Avec le confinement un grand nombre d’étudiant·es ont vu leur quotidien se dégrader brutalement. Arrêt des cours en présentiel pour certains et rupture de stage pour d’autres, confinement en cité U, difficultés alimentaires avec la fermeture des restaurant des CROUS, perte des petits boulots nécessaires au budget, mise en évidence de la fracture numérique, etc.… Puis a suivi une période d’incertitude : quid de la continuité pédagogique et des examens, de la perte probable de l’indispensable job d’été, pour les étrangers, de l’incertitude de pouvoir rentrer chez eux durant les congés d’été, ainsi que de l’année prochaine ?

Quotidien brutalement dégradé… et période d’incertitude…

Si les CROUS continuent à accueillir dans leurs résidences les étudiant·es qui le souhaitent, la restauration n’est plus assurée. Les services sociaux des CROUS sont mobilisés pour les accompagner, y compris financièrement.

Des aides alimentaires et à l’achat de produits de première nécessité ont été mises en place progressivement dans les CROUS et dans les établissements d’enseignement supérieur pour les résidents confinés ainsi que pour les étudiant·es en précarité, entre mars et mai.

Tout cela s’est mis en place non sans mal.
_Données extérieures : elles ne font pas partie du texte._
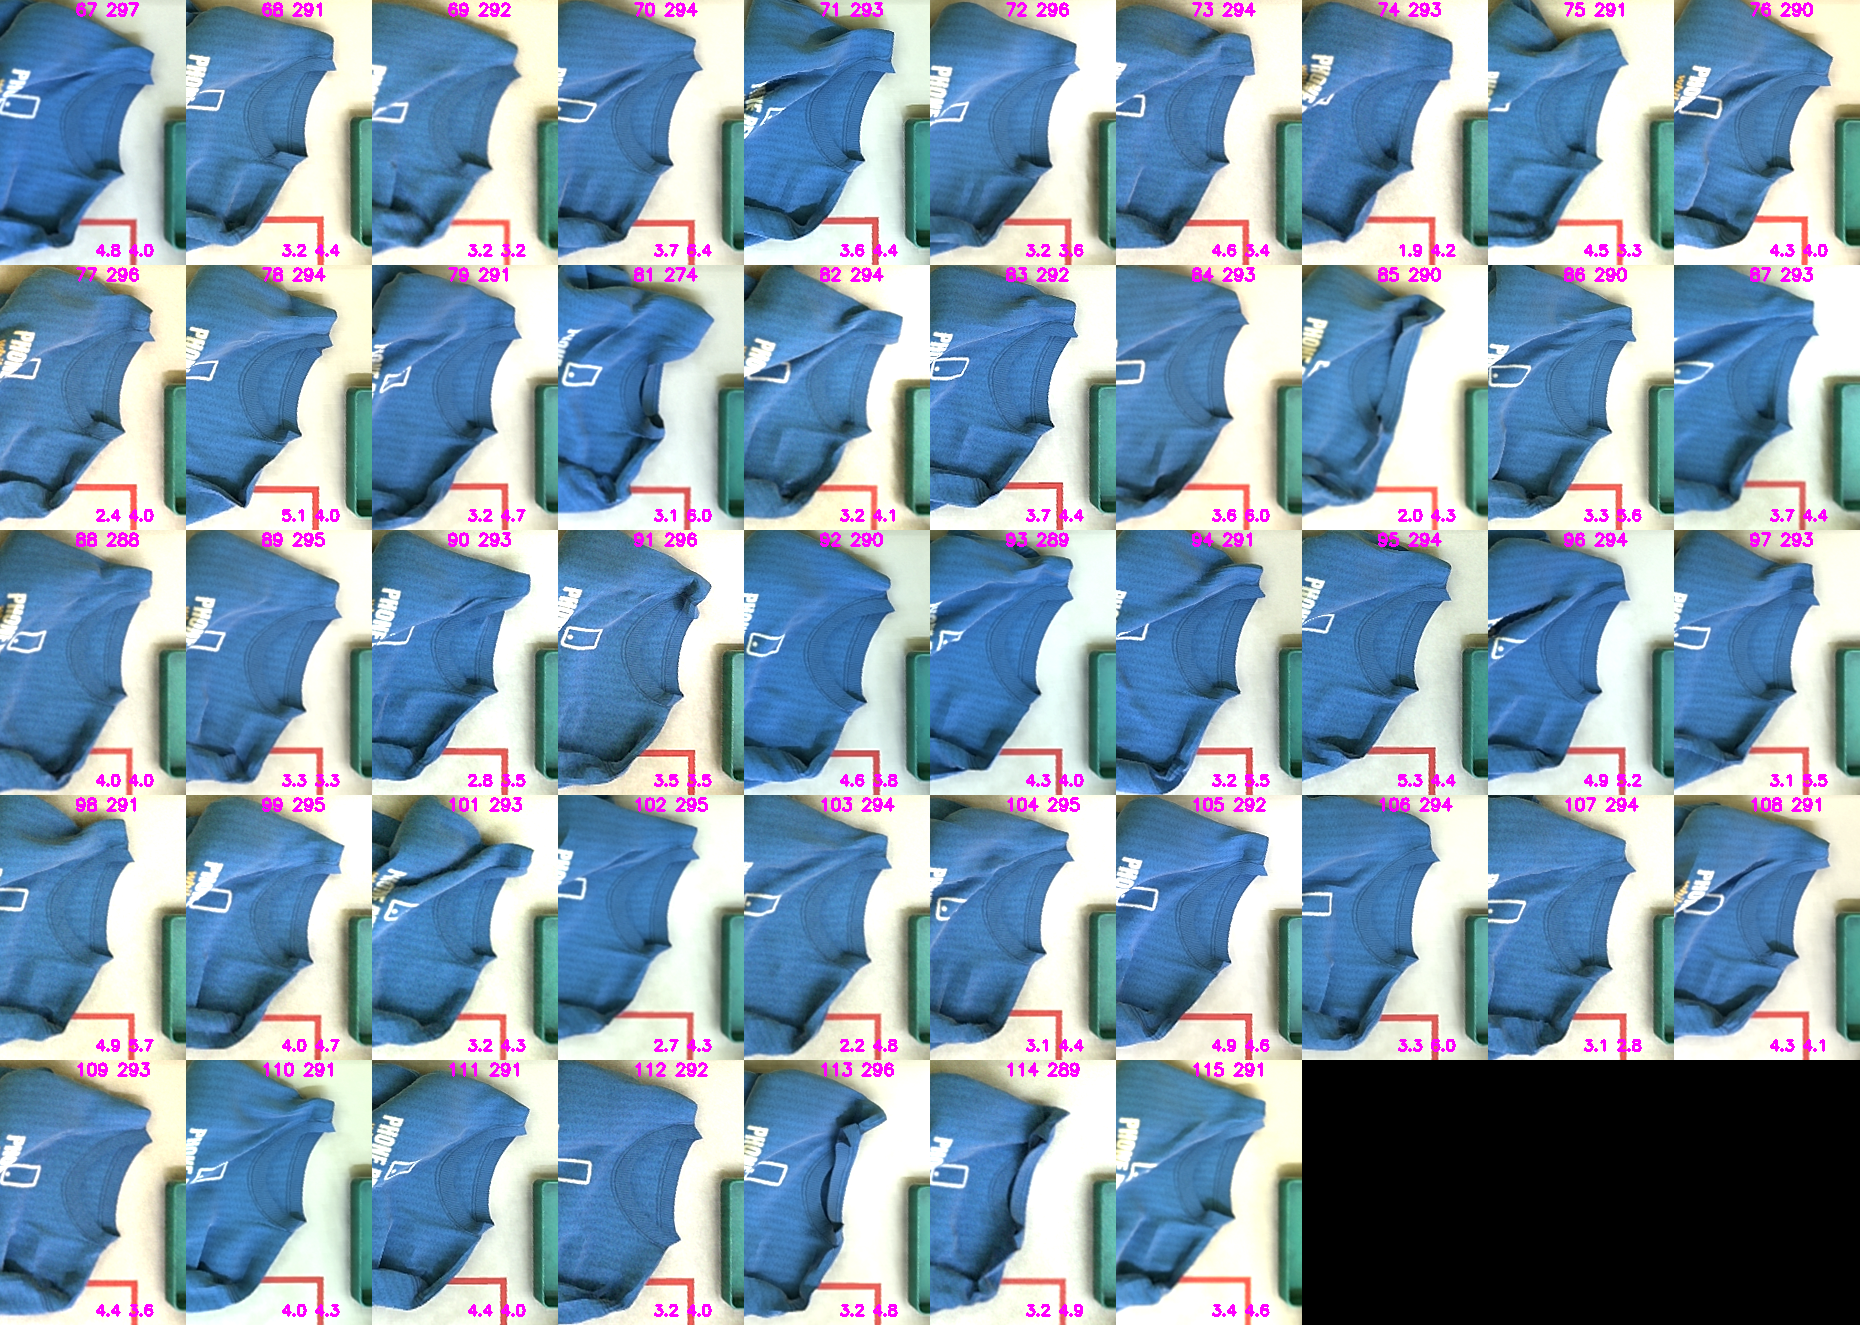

Impréparation à tous les niveaux, ministère ayant du mal à gérer toutes les sollicitations, communication parfois défaillante, tâche complexe que de contacter les étudiants lâchés dans la nature.

Par différents moyens, mails, sms, avec plus ou moins de succès, des universités ont contacté les étudiants (12000 réponses à Grenoble, 26000 à Aix-Marseille). Les étudiant·es en grande précarité ont pu être ainsi repéré·es et une aide adaptée à leur besoin leur a été apportée, dans toute la mesure du possible. Les services inter universitaires de la médecine préventive, des étudiants, ont été mobilisés pour répondre aux besoins médicaux mais également aux troubles liés au sentiment d’isolement. Des étudiant·es relais ont contribué à établir des liens.

Des aides de première nécessité assurées par des personnels sous pression…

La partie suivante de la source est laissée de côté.